She added the new members to the original letter via an addendum, saying that taken as a whole the signatures represent a “geographically, ideologically and racially diverse group.”

Further, in a House Judiciary hearing on the DOJ, Waters asked Attorney General Eric Holder if he thought evidence brought to light via field hearings could help instruct the DOJ’s review of the merger, he said “they could be.”

“As stewards of the common good and as policymakers, it is important for us to do all that we can to ensure full transparency in the merger,” said Waters. “We’ve heard from many consumer and media advocacy groups who raise concerns about each company’s overall business activities related to programming, ownership and personnel diversity, and who fear that a merger of this size and scope would have a broad impact on the American consumer.”

She concluded, “I am pleased that more of my colleagues have joined me in this endeavor, and I am encouraged that FCC Commissioner Mignon Clyburn has voiced her support for public hearings on the merger as well. In an age of media consolidation and a lack of female and minority diversity in the boardroom, my colleagues and I are committed to a process that asks tough questions, provides answers, and ensures the American people that their best interests are considered.”

RBR-TVBR observation: Here is evidence that Waters well knows how to play the game in Washington. She made the exact same point awhile back that she is making now. It gets some press, and then it goes down the memory hole as new issues spring up and take center stage. So she patches on a few more signatures to the original document and brings it up again. And a week or so from now, Waters can collect another 20 signatures and do it a third time.
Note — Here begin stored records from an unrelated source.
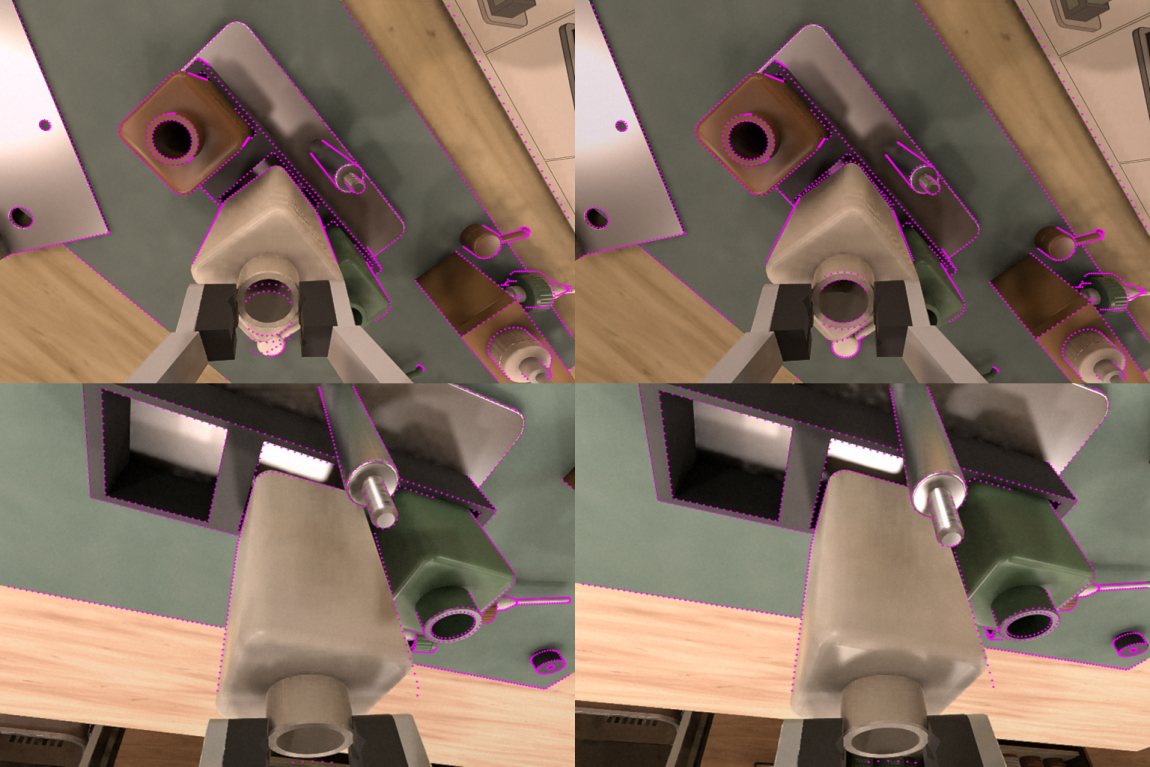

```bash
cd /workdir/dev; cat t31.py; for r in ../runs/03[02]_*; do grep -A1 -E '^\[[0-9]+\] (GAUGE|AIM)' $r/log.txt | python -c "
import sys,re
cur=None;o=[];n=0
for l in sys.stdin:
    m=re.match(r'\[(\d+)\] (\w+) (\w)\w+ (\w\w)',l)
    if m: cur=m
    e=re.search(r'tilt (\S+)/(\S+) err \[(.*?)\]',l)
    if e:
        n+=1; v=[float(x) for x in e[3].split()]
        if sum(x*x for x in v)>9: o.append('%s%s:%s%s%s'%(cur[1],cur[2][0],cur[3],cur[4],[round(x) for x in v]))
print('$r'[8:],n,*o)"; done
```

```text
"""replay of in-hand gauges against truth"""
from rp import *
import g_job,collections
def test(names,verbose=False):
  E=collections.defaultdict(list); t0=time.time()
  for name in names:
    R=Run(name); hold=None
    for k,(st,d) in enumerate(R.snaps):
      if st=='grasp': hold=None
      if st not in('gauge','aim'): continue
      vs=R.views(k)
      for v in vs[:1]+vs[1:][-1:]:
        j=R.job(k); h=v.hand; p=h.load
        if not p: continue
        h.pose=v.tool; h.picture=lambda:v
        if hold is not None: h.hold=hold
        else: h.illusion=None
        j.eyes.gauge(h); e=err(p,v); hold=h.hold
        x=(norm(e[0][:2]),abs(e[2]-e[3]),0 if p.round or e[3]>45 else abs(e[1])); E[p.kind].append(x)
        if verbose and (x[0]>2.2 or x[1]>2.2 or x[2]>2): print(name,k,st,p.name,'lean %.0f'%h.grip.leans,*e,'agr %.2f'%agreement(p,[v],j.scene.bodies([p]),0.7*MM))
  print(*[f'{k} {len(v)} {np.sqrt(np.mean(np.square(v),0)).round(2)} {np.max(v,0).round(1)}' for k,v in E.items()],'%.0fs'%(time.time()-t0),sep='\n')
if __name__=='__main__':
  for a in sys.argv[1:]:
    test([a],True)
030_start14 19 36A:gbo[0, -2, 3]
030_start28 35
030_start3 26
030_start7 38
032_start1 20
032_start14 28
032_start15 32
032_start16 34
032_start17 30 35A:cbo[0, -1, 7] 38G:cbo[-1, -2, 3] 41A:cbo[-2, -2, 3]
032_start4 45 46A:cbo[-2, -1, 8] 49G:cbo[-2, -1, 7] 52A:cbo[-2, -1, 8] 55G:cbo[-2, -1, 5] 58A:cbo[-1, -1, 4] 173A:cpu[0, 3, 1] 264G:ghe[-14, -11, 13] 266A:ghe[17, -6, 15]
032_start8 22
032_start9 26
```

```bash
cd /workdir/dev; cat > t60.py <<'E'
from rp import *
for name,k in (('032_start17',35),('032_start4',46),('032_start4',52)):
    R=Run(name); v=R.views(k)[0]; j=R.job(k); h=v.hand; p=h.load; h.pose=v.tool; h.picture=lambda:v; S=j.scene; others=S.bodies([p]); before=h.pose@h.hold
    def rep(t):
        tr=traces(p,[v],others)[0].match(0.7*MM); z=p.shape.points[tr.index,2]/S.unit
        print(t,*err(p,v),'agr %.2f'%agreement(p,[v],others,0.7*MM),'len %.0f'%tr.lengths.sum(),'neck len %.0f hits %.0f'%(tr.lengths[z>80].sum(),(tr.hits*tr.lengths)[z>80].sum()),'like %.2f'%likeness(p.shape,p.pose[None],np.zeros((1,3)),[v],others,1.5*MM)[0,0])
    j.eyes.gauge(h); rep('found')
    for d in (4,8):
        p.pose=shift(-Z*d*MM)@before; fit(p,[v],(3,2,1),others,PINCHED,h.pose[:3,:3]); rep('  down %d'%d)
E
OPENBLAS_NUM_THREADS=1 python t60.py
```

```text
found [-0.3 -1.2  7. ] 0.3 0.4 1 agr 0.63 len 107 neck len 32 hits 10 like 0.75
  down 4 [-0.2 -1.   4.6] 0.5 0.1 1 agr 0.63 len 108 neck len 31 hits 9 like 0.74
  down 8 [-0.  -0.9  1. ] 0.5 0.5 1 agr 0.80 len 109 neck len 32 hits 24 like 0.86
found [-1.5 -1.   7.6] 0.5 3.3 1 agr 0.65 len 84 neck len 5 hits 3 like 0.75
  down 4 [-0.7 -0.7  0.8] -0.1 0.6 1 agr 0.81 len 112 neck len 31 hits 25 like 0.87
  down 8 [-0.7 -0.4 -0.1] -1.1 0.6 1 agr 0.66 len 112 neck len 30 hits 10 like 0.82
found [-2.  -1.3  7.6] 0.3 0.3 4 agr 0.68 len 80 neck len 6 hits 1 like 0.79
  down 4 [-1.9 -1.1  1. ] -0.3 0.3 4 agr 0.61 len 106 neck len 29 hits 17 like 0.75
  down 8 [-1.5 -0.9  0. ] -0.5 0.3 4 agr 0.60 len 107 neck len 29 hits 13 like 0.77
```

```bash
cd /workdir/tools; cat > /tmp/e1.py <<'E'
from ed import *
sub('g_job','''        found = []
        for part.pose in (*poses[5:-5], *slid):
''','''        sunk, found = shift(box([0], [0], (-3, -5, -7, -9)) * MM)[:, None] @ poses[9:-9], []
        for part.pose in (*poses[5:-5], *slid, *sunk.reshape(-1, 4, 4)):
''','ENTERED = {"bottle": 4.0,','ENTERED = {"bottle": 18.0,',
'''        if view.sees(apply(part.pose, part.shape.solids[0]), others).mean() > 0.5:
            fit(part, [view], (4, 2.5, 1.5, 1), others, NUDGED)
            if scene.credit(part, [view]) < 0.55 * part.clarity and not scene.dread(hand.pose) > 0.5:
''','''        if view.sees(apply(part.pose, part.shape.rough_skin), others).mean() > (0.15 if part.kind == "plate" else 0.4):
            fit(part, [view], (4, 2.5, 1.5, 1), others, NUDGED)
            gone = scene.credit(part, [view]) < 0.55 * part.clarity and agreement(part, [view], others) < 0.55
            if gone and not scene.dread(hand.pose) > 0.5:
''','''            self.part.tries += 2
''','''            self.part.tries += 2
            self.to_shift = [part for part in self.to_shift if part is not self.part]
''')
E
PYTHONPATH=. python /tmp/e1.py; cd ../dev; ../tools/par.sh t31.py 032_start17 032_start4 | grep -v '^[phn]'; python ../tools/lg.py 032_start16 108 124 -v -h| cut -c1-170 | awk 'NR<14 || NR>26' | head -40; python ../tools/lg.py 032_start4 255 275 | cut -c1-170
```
We believe that field hearings accomplish very little. They do not attract a cross-section of the American public, they attract activists; they do not attract satisfied customers of Comcast or NBCU, they attract people with a bone to pick.

But maybe it is a good think to force the two companies to face their detractors in public. They can attempt to turn such a meeting into a positive. It gives them a chance to explain themselves and to counter negative charges.

But in the end, although we aren’t philosophically opposed to the idea of field hearings, we just don’t think they tend to be very productive.